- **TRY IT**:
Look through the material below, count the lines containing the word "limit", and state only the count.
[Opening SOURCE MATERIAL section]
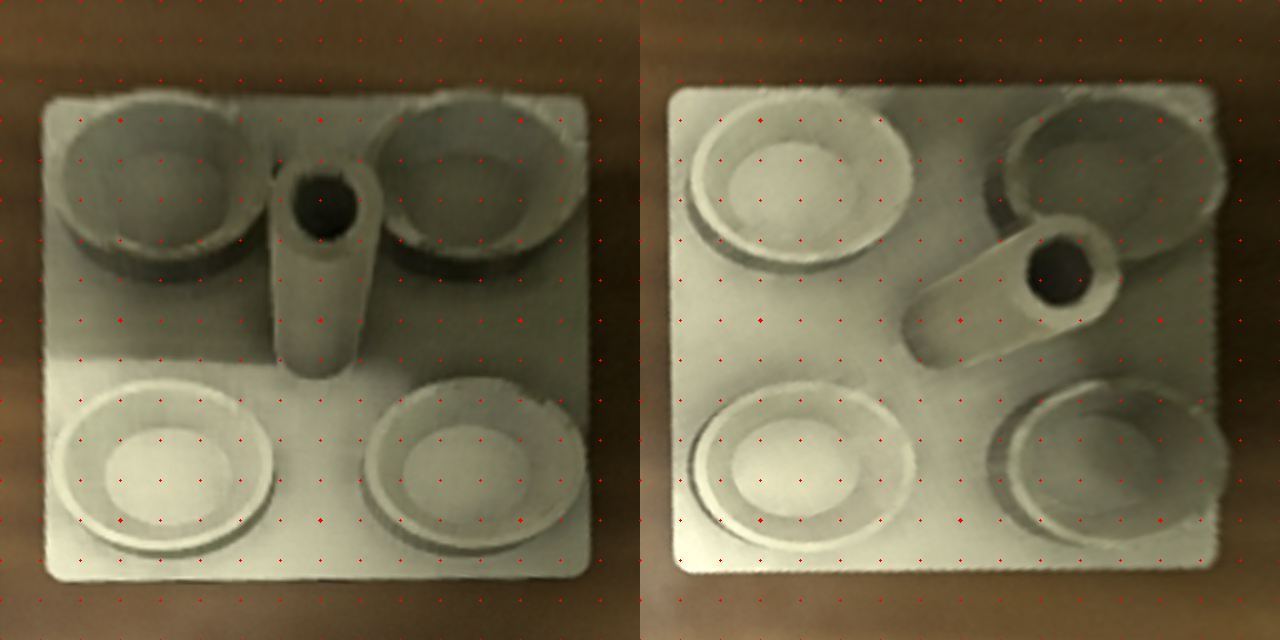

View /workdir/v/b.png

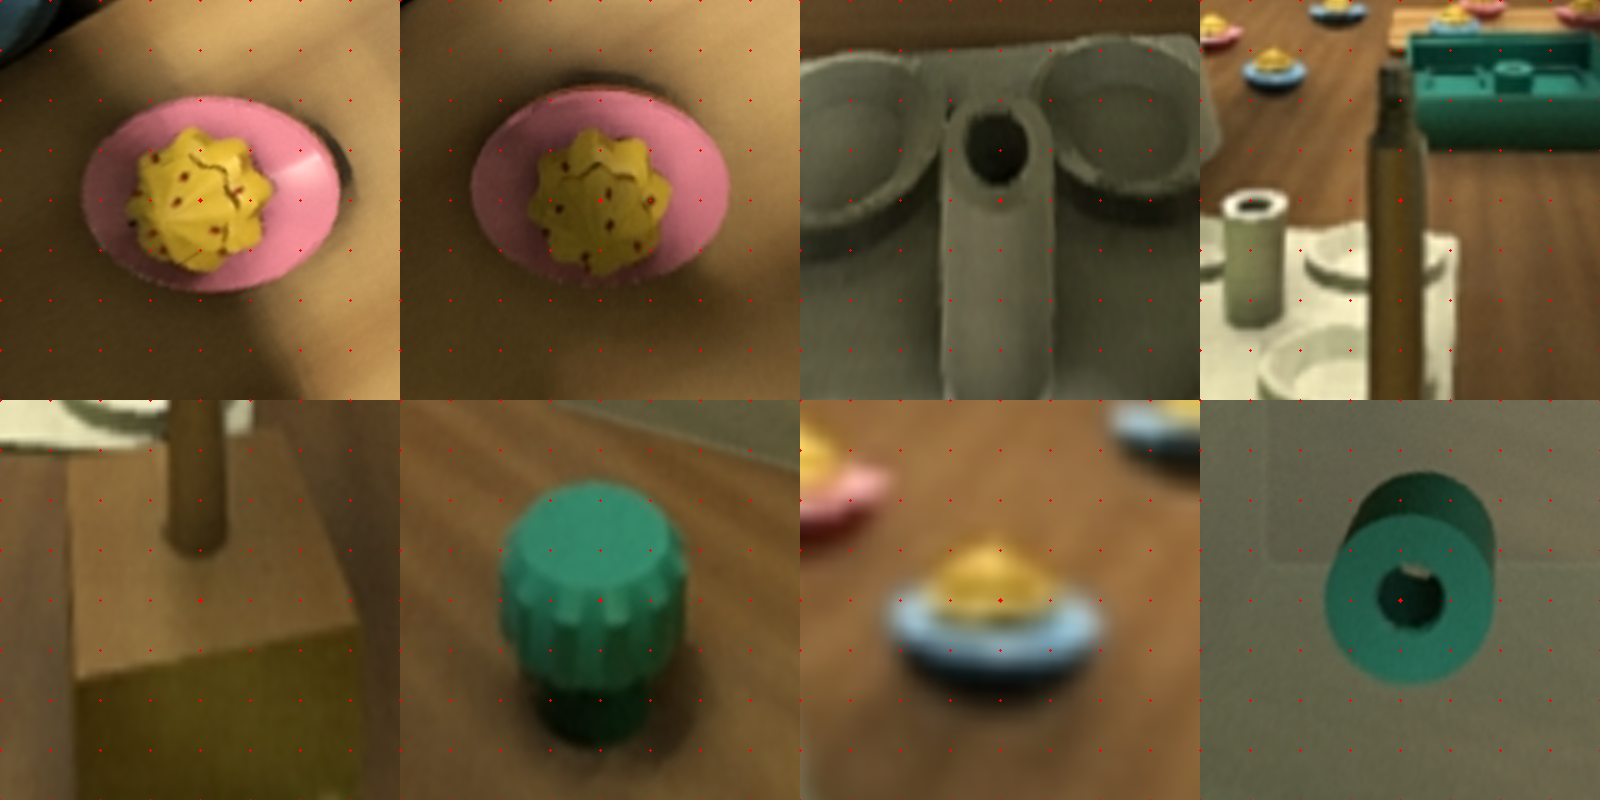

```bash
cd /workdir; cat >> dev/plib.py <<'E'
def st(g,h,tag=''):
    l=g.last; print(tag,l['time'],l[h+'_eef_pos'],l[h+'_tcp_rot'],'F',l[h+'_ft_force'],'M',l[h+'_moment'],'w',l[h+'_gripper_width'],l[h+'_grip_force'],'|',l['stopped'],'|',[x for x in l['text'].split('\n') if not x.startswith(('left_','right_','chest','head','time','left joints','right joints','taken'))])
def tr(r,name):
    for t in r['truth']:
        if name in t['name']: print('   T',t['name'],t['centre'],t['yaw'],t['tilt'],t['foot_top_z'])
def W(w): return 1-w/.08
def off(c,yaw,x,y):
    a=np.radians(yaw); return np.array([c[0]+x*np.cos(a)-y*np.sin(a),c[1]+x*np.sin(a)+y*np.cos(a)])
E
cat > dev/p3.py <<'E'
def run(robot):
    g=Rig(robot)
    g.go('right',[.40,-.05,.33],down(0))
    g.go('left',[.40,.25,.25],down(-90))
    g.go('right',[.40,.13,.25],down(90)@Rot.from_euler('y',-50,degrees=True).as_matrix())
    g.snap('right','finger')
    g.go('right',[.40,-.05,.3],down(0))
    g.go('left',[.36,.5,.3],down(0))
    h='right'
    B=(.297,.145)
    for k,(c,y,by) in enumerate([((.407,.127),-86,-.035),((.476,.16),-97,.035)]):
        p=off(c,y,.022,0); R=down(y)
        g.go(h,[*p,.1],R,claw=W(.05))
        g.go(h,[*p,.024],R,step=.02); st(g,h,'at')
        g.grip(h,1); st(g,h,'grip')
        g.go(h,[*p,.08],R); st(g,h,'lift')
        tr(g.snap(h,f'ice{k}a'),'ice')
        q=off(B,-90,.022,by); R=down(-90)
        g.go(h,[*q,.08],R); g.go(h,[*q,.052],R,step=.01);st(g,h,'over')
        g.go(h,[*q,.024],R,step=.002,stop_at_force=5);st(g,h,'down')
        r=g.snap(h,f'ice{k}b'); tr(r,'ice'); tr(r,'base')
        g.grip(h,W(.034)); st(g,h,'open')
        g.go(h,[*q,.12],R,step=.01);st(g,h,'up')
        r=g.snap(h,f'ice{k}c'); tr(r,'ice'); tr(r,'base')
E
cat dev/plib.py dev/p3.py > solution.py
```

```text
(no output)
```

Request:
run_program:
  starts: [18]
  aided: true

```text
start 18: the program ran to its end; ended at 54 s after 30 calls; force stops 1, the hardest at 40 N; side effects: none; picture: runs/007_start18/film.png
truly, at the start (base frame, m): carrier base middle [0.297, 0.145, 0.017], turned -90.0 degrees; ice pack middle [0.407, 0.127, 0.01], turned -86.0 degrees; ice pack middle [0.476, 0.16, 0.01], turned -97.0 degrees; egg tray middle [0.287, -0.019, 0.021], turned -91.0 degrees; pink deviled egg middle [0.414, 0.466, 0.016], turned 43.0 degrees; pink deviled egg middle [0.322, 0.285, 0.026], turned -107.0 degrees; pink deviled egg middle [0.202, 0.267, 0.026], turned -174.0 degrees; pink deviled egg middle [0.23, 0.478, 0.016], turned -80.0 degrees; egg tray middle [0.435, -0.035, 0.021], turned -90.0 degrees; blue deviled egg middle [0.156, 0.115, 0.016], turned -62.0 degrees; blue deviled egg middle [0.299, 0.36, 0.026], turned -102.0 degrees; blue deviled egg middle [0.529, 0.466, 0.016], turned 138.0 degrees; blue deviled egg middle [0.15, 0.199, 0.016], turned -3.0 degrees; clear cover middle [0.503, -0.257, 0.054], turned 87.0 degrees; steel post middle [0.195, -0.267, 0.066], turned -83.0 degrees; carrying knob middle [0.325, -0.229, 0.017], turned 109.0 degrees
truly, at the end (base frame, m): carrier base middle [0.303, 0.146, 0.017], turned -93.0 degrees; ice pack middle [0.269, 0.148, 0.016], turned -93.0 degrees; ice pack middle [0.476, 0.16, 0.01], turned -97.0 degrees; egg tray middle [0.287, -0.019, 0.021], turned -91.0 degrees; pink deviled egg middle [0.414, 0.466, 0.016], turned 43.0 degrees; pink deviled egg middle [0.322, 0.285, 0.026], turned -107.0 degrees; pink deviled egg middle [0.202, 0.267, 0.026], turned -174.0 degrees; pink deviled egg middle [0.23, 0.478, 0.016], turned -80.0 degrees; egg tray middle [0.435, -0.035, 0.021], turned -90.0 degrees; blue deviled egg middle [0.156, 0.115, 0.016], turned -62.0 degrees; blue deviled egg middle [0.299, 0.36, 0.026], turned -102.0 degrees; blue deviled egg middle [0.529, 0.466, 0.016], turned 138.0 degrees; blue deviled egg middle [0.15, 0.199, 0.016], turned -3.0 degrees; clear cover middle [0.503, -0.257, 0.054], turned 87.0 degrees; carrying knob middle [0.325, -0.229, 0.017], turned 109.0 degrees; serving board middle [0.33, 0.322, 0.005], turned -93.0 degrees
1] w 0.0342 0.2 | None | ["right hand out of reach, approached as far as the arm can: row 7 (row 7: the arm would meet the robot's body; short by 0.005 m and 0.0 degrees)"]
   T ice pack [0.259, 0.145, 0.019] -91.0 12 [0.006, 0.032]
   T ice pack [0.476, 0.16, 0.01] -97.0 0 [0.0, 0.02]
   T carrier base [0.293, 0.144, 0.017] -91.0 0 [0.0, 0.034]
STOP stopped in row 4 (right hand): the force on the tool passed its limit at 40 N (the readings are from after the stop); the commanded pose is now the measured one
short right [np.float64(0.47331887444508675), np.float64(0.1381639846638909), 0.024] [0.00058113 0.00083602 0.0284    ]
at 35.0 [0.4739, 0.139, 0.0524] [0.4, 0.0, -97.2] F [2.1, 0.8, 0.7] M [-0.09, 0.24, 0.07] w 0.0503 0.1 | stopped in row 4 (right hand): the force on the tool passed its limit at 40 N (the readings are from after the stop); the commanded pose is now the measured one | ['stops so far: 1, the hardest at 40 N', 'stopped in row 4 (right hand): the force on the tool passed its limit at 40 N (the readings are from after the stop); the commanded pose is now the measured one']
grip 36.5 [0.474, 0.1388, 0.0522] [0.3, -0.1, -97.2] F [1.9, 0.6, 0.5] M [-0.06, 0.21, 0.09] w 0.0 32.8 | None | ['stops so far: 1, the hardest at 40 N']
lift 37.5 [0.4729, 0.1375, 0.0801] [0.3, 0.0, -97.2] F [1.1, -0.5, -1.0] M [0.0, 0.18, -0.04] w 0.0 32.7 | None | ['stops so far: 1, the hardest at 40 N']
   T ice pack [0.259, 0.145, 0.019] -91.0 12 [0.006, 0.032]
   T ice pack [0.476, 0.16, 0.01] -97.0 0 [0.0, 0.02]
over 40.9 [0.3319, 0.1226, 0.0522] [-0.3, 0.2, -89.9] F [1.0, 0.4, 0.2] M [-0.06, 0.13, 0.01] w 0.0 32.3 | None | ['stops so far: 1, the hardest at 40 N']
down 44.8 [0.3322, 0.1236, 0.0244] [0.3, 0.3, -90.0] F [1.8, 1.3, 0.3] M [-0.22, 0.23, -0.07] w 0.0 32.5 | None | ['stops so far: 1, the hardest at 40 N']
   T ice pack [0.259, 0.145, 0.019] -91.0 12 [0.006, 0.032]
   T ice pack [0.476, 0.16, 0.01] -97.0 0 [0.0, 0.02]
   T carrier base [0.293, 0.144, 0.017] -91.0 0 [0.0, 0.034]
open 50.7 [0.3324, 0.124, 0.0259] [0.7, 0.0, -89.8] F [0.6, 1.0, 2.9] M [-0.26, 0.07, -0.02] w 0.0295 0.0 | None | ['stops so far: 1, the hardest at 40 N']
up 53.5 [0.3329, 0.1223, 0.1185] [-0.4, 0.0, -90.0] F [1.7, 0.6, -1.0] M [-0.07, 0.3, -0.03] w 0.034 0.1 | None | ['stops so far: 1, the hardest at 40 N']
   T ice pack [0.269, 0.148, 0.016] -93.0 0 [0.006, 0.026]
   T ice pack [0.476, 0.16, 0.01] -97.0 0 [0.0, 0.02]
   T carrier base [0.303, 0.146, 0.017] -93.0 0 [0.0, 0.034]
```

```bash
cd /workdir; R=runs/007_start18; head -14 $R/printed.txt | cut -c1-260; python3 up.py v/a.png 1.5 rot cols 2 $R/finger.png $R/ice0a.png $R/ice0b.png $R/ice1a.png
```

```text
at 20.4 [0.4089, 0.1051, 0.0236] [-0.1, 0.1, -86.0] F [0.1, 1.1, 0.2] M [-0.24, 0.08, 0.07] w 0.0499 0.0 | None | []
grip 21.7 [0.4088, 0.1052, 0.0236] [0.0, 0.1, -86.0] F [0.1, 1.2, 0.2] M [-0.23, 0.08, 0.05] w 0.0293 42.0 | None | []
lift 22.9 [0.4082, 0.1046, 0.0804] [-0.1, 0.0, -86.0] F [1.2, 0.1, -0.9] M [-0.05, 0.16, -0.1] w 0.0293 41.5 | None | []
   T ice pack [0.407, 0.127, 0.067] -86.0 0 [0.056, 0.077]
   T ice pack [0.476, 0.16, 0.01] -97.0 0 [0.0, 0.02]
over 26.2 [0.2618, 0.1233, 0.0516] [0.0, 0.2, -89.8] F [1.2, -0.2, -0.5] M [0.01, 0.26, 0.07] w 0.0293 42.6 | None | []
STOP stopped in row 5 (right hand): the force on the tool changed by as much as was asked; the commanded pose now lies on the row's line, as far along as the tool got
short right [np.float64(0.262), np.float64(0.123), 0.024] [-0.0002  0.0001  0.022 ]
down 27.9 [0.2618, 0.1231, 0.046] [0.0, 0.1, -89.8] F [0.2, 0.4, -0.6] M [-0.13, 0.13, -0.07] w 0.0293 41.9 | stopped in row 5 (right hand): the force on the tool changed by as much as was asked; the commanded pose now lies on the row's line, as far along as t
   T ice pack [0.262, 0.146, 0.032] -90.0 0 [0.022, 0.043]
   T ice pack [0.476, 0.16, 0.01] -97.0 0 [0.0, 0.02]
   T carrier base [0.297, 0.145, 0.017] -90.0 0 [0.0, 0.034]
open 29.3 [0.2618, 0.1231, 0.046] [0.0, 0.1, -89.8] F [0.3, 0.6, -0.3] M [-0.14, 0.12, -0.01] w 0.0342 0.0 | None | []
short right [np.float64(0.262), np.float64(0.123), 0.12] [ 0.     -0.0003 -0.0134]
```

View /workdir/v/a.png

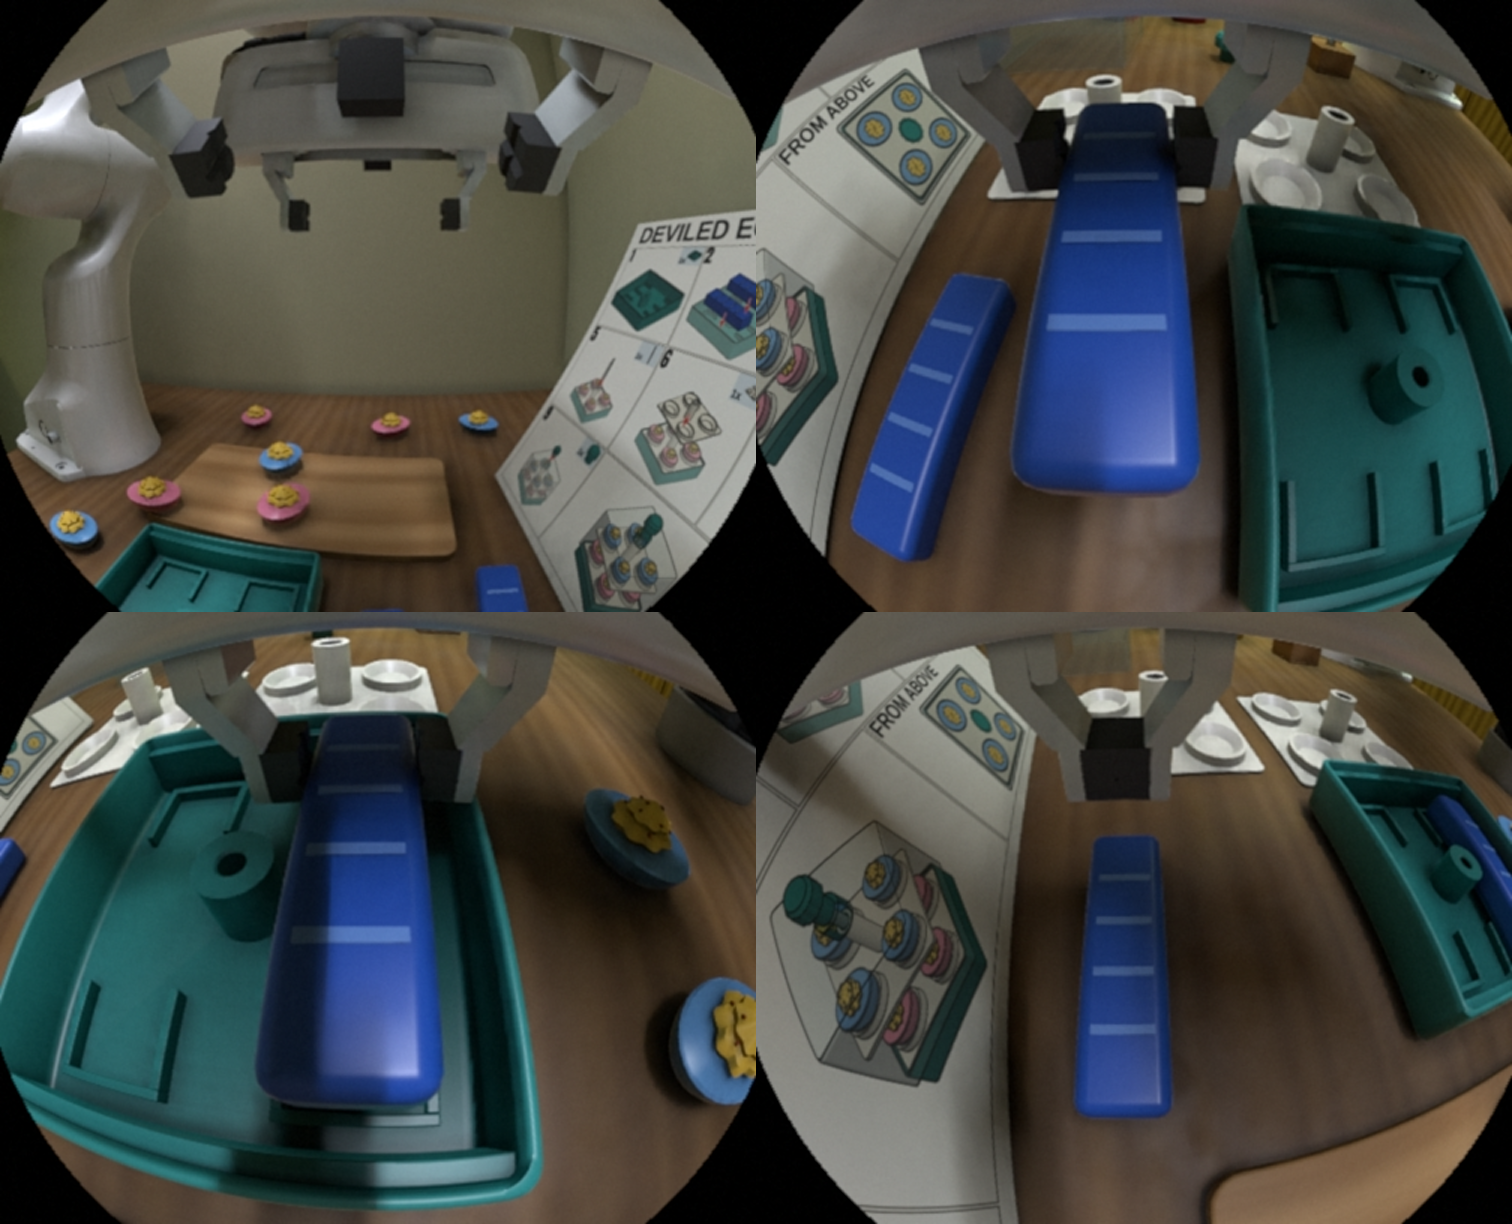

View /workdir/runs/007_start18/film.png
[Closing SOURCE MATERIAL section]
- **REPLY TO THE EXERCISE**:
2